Days before the release of his new album 4 Your Eyez Only, J. Cole released a short film documenting the creative process behind the album, with footage of Cole and musical collaborators at work in the studio and conversations between Cole and his friends. The film also included two new incendiary tracks, each with an accompanying music video. “Everybody Dies” features Cole riding through town on the back of a pickup truck, spitting rhymes like bullets. Over a head-bobbing beat, Cole calls out all the “eight week rappers” and “Lil’ whatevahs,” voicing his discontent at the rise of a weak generation whose shortcomings were showcased in the XXL Freshmen Class of 2016 cypher.
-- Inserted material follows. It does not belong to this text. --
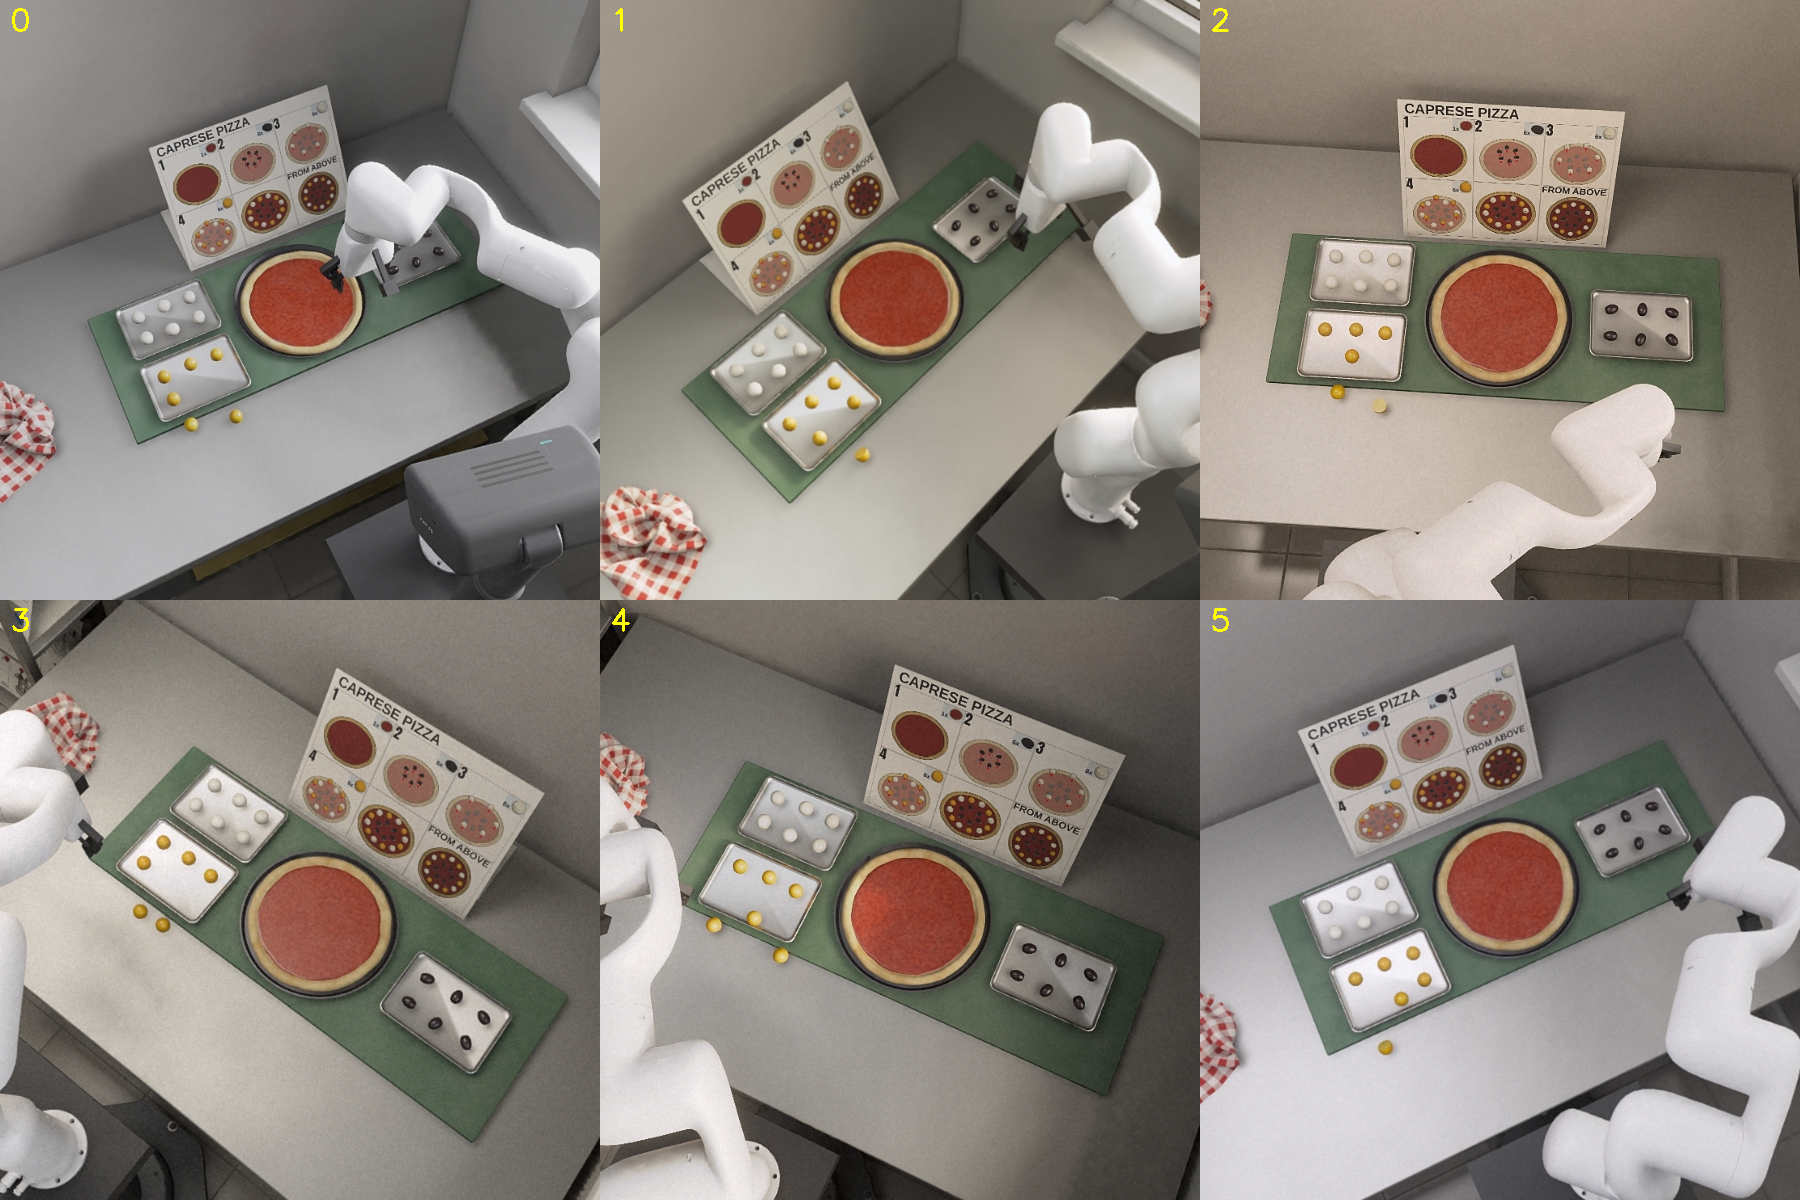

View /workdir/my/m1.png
With the film’s second video, “False Prophets,” Cole made headlines and blew up twitter feeds for calling out Kanye West, criticizing his egoism and lamenting how the Chicago rapper will never top his “old shit.” The fact that the track dropped a week before Kanye met with president-elect Donald Trump makes Cole seem like even more of a clairvoyant. After witnessing the promising footage in the film and hearing two blazing, confident tracks, the world braced itself for J. Cole’s most explosive album yet–which is why it’s hard not to be a little disappointed with the final product.
4 Your Eyez Only is centered loosely around a narrative that follows the life of a man named James, presumably one of J. Cole’s childhood friends who fell victim to gun violence. The concept for the album isn’t new; Kendrick Lamar rapped from the perspective of ill-fated friends on a track from Good Kid, M.A.A.D City, and The Roots produced a reverse-chronological biopic of a fictional dead man in Undun. Plenty of MCs rap about dead friends, and while there is no doubt that J. Cole’s heart is in the right place, he just doesn’t possess the artistic vision or acuity to pull off such a work.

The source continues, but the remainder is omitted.